Labeling the Semantic Roles of Commas

Authors: Naveen Arivazhagan, Christos Christodoulopoulos, Dan Roth

AAAI 2016 | Conference PDF | Archive PDF | Plain Text | LLM Run Details

Reproducibility Variable Result LLM Response
Research Type Experimental This paper proposes a set of relations commas participate in, expanding on previous work in this area, and develops a new dataset annotated with this set of labels. We identify features that are important to achieve a good performance on comma labeling and then develop a machine learning method that achieves high accuracy on identifying comma relations, improving over previous work. Finally, we build a simple model to learn these new relations and outperform previous systems.
Researcher Affiliation Academia Department of Computer Science University of Illinois at Urbana-Champaign {arivazh2, christod, danr}@illinois.edu
Pseudocode No The paper describes the methods and features used for the comma classifier, but it does not contain any clearly labeled pseudocode or algorithm blocks.
Open Source Code No The paper does not provide any explicit statement about making the source code for their methodology publicly available, nor does it include a link to a code repository.
Open Datasets Yes We build on the corpus previously annotated by (Srikumar et al. 2008) by refining existing relations and adding new ones.
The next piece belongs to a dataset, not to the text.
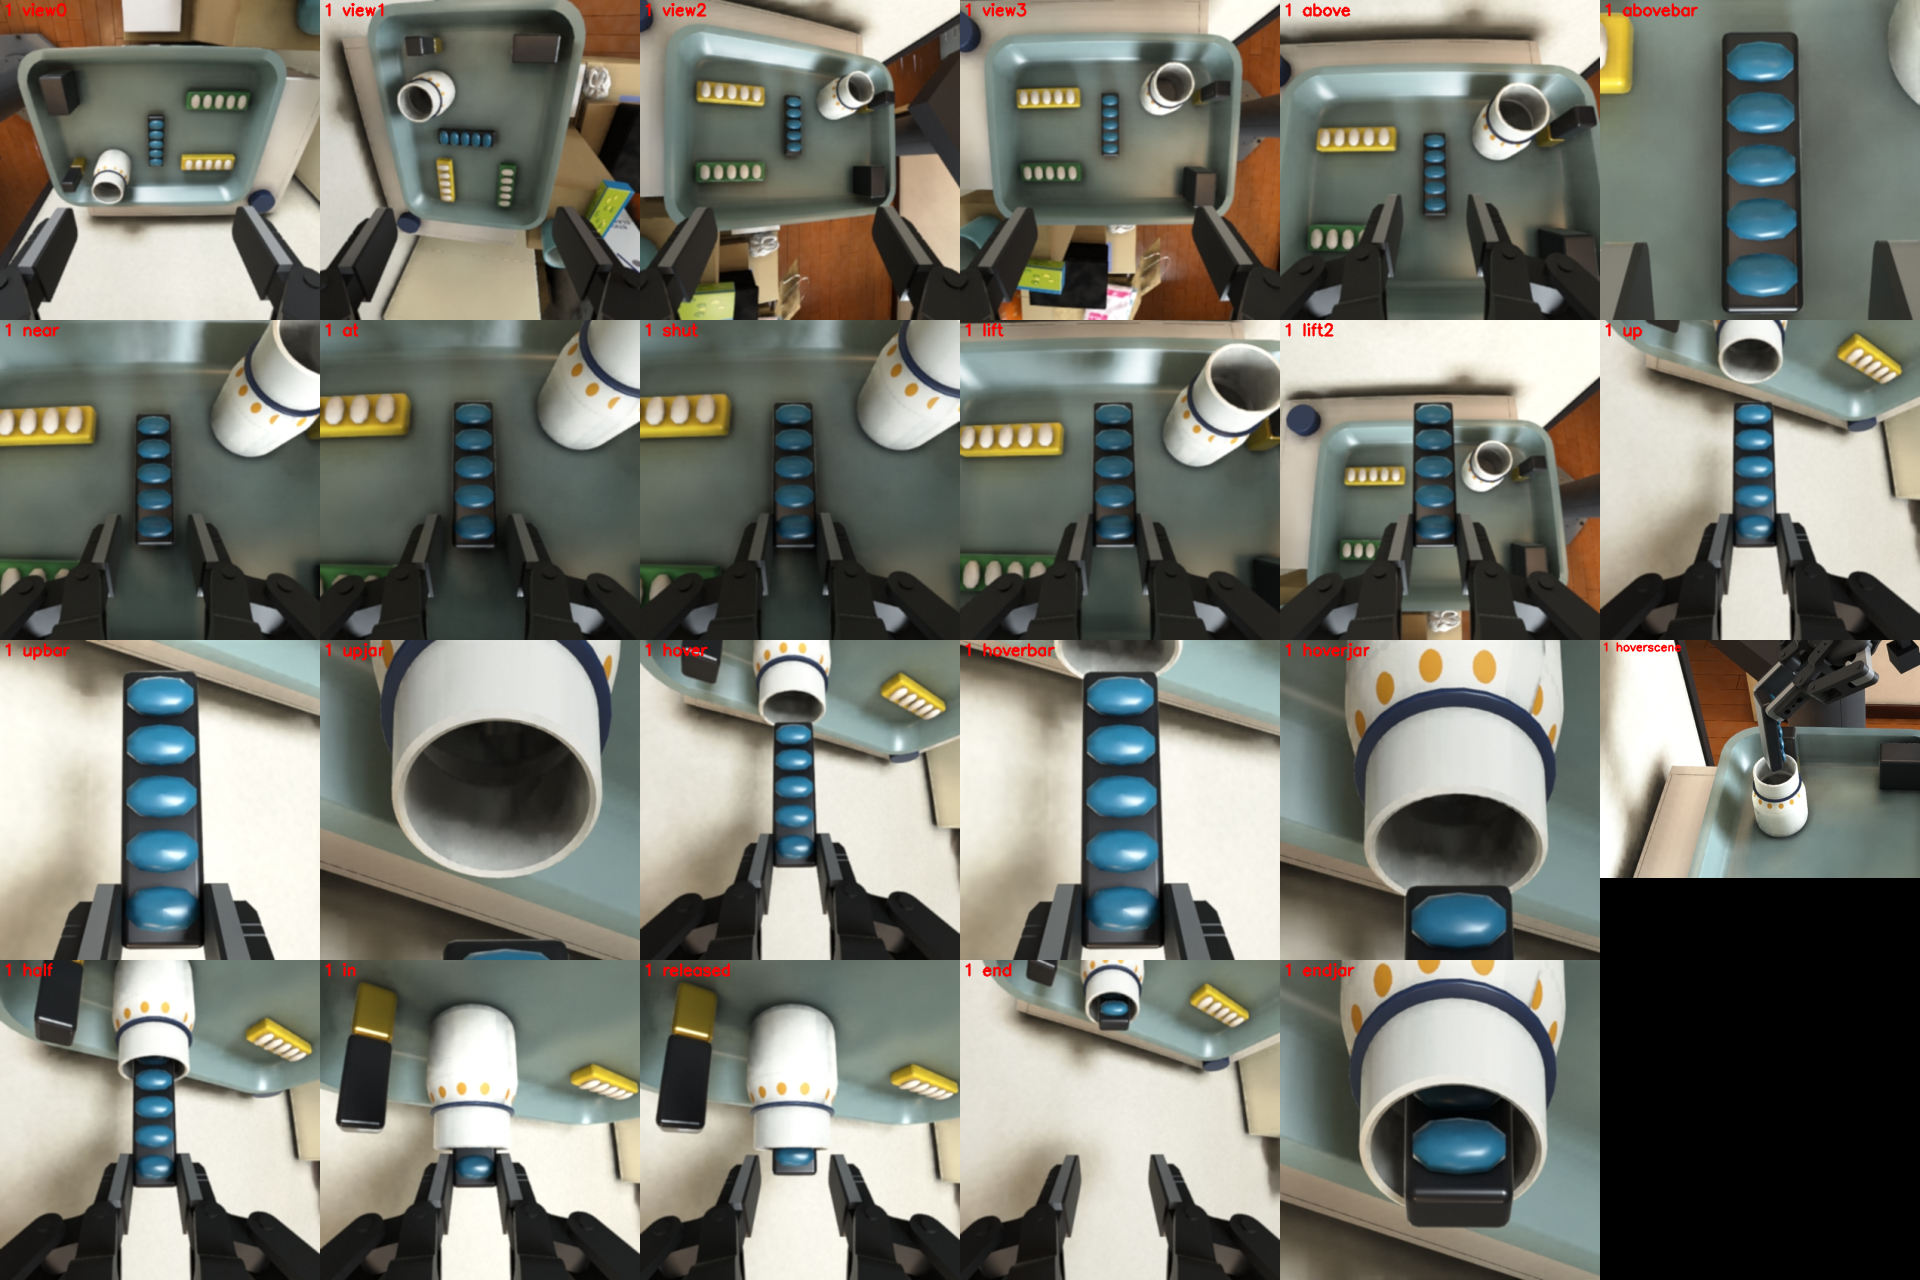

The dataset is available at: http://cogcomp.cs.illinois.edu/page/publication_view/780
Dataset Splits Yes In all experiments, 5-fold cross-validation is used to evaluate the performance of the learned classifier specified in the previous subsection.
Hardware Specification No The paper does not explicitly describe the hardware specifications (e.g., specific CPU, GPU models, or memory) used to run the experiments.
Software Dependencies No The paper mentions several tools used, such as 'Illinois POS tagger', 'Illinois Shallow Parser', 'Charniak parser', 'Illinois Named Entity Tagger', and 'LBJava', but it does not provide specific version numbers for these software dependencies.
Experiment Setup Yes We build this classifier by training on a combination of the corpus and comma-syntax-pattern annotations we produced, using a Sparse Averaged Perceptron (Jackson and Craven 1996) with LBJava (Rizzolo and Roth 2010) trained over 160 rounds (learning rate = 0.024, thickness = 3.9).